When I did, I saw that people in my old neighborhood finished their
errands and hurried home without laughing or talking to one another.
Destruction was on every block.
I visited a doctor friend, who scolded me for returning. "It will never
get back to normal," he said. "All the decent people have left the
country."
I asked whether there was any hope.
"Maybe in 10 years," he said.
I left the hospital depressed, but went to see a relative, a
60-year-old lawyer who lived nearby. He said he thought life was
improving. Shops were reopening, he said; some didn't close till 11 p.m.
People didn't seem to be so afraid of the police anymore, and I noticed
that officers had stopped hiding their faces behind ski masks.
I thought back to the day I had left Iraq with my wife, our year-old
twin daughters, my mother and my younger brother. I put down a deposit
for a large sport utility vehicle that was to pick us up and drive us
to Syria. But the night before, the travel agency called to say the
driver had been killed on his way back from the border.
Later, I learned the agency had simply found someone willing to pay
more.
My brother's best friend, Ayman, came to say goodbye the morning we
left. Six months later, Ayman was beheaded; his uncle, a prominent
Sunni Muslim sheik, died soon after in a bombing that targeted tribal
leaders fighting the insurgent group Al Qaeda in Iraq.
I was leaving my country, friends and two jobs -- one as a medical
doctor, the other working for an American newspaper. I loaded clothes,
money and gold into the SUV, hoping we could trust the driver and that
the road was safe.
My wife is a Shiite Muslim and I'm Sunni. We knew that if Al Qaeda
stopped us, it might kill any of us. But no matter what we faced, it
was better than staying in Baghdad.
We reached the Syrian border about midnight, joining thousands of Iraqi
men, women and children.
When a Syrian customs official called my wife's name, I jumped up.
The man said an immigration officer wanted to see me. I was disheveled,
with dust caked on my trousers. The officer shouted, saying he could
not let my wife into Syria because her guardian was not with her. I
told him we were married; I was her guardian.
But could we prove it? We had left most forms of identification behind
because we were afraid they would reveal us as Sunni or Shiite. I ran
to my family.
We opened our luggage looking for proof of our marriage. Our children
cried as we unpacked. Then, I felt my bag's pocket and was amazed to
find our wedding pictures.
The officer glanced at the girls in my arms and at the pictures. He
studied our passports, our visas and entry dates in our passports. Then
he smiled and stamped my wife's passport.
We had been on the road for 20 hours. At last, we felt like normal
human beings.
But when I took the twins to get vaccinations at a public health center
in Cairo, they were turned away because I did not have an Egyptian
identity card, a health card or proof of residency. It was four months
before they could get their shots.
Egyptian authorities did not recognize my medical license either. The
best job I found was as an agent for an insurance company. It paid $140
a month, barely enough to cover my babies' diapers; I worked there one
week. Finally, I gave up.
I watched Iraqi television channels and noticed footage of new cars in
Baghdad and municipal workers planting flowers in public parks. I
talked to relatives and friends. "Come back," they said. "Baghdad is
better now; Karada is like heaven."
When my old company said it would rehire me, I bought a plane ticket.

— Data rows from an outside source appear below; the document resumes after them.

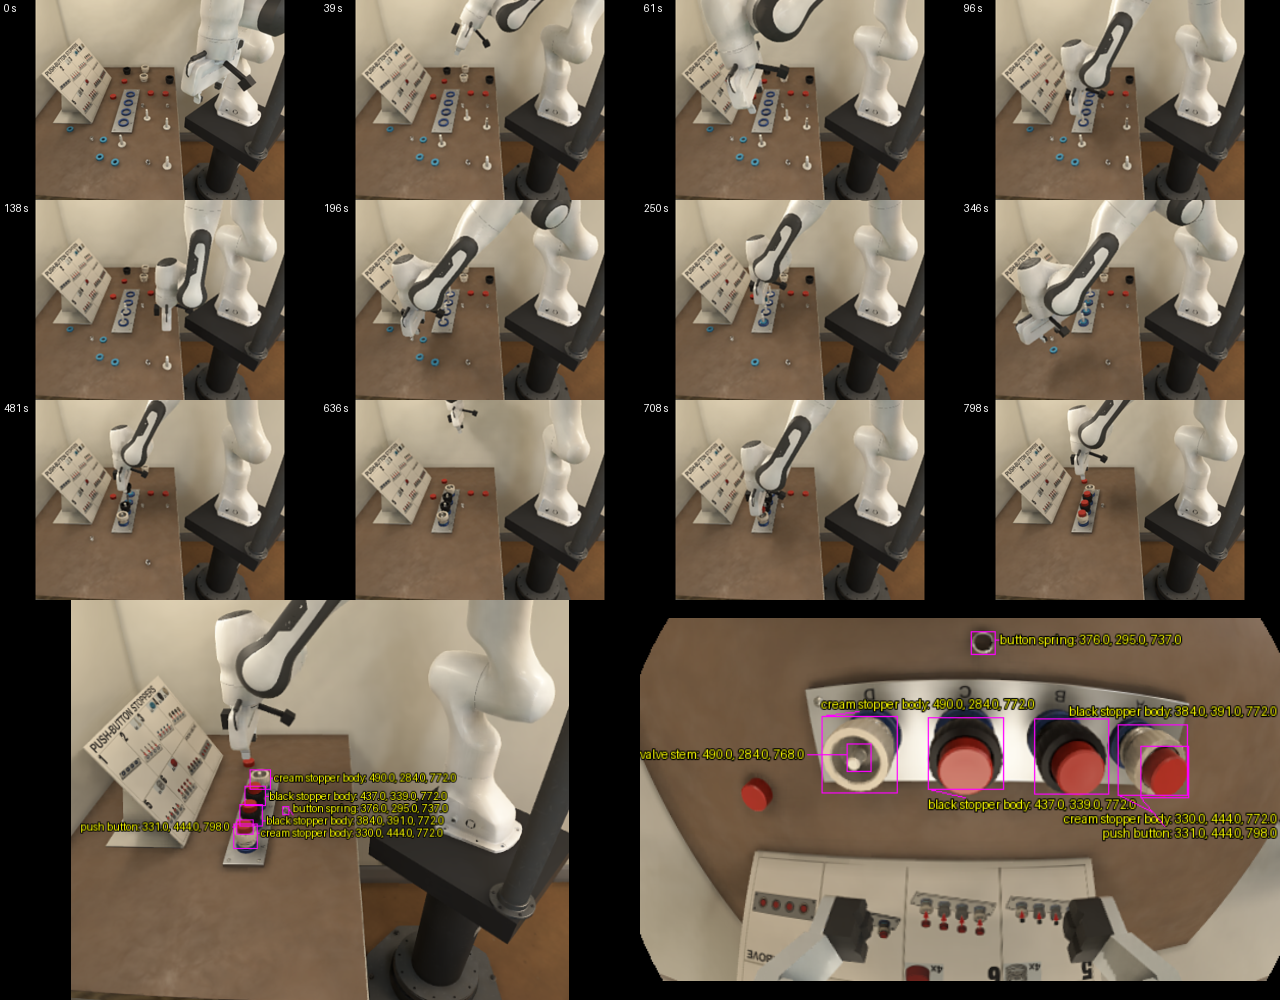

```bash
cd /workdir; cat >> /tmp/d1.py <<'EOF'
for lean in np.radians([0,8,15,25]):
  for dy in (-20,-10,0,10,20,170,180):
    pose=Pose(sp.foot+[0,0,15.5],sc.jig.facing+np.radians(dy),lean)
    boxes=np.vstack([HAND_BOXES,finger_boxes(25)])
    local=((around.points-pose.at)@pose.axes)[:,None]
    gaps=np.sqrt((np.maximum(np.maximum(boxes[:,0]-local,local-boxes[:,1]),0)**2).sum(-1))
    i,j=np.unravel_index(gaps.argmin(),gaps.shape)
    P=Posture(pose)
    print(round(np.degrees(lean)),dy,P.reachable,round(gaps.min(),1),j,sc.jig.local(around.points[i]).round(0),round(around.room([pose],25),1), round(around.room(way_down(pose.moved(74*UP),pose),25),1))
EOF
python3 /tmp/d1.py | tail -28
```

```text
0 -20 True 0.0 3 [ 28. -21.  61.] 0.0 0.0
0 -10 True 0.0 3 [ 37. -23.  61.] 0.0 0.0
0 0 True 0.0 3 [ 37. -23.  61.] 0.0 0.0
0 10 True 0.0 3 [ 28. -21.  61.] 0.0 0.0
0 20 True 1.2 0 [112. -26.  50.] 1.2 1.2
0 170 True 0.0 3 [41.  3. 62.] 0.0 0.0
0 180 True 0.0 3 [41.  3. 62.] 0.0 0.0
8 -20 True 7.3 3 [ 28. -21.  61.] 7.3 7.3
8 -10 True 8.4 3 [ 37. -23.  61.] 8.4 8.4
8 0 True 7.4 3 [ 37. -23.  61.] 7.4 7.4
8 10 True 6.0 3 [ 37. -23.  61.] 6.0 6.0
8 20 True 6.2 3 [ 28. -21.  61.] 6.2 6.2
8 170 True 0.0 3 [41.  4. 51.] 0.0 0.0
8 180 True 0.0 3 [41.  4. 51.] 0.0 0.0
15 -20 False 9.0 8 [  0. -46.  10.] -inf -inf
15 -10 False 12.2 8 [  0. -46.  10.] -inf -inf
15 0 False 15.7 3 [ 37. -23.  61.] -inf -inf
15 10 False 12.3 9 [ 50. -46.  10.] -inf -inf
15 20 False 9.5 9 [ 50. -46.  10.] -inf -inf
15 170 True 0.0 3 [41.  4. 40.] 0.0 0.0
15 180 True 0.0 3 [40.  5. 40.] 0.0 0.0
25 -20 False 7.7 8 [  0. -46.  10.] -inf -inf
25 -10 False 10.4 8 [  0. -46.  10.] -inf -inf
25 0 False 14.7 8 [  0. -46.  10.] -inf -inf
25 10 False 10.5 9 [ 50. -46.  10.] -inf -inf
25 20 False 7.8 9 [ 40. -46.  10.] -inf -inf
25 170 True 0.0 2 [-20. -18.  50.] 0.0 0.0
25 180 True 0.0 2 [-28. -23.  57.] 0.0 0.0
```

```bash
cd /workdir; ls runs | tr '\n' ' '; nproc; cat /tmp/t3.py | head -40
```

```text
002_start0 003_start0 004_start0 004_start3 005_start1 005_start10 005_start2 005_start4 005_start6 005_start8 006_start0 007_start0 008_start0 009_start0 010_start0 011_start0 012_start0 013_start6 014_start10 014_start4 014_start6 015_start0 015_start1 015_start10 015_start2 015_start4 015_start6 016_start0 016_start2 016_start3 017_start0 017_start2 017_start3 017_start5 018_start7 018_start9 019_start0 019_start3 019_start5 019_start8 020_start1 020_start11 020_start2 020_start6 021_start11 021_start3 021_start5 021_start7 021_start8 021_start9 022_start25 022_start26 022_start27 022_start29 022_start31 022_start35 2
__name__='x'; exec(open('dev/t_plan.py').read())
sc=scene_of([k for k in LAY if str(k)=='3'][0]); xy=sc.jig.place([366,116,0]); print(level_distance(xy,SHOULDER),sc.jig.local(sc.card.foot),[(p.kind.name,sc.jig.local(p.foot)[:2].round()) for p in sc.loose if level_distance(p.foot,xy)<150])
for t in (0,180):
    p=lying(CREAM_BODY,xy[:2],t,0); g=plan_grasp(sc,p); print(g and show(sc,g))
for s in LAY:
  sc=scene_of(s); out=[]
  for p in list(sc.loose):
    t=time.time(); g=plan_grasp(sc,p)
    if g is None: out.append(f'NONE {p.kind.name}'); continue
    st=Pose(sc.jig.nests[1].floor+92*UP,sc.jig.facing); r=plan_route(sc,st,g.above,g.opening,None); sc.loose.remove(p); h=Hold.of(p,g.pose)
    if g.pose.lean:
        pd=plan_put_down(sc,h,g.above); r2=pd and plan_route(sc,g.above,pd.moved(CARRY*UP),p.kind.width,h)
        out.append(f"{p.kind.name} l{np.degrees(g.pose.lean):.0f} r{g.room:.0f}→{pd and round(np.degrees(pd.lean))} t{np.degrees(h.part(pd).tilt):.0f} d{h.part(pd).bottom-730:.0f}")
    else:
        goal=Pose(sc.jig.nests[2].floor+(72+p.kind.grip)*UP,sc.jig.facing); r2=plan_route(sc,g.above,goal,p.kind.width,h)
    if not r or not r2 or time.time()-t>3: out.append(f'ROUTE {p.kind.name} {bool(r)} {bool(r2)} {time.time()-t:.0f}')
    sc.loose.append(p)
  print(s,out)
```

My mother and brother have returned to Baghdad, but I've seen them only
once because they live across the city. On the phone, my mother begs me
not to go out.
The hardest part has been being away from my wife and girls. I had
promised we would never be apart, but I have been away now for more
than two months.
Sadly, I'd rather they stay far away. In Egypt, they can lead a normal
life, with security, electricity and hot water. In Iraq, they might see
what I saw a few days ago: blood staining the ground after a bombing.
But as I spend more time here, I realize many Iraqis are like me. They
are sick of sectarian killings. A year ago, we just wished to stay
alive. Now we dream about a normal life. We want to live in our homes
and take our children to school.
Some Iraqis are hoping again, even me.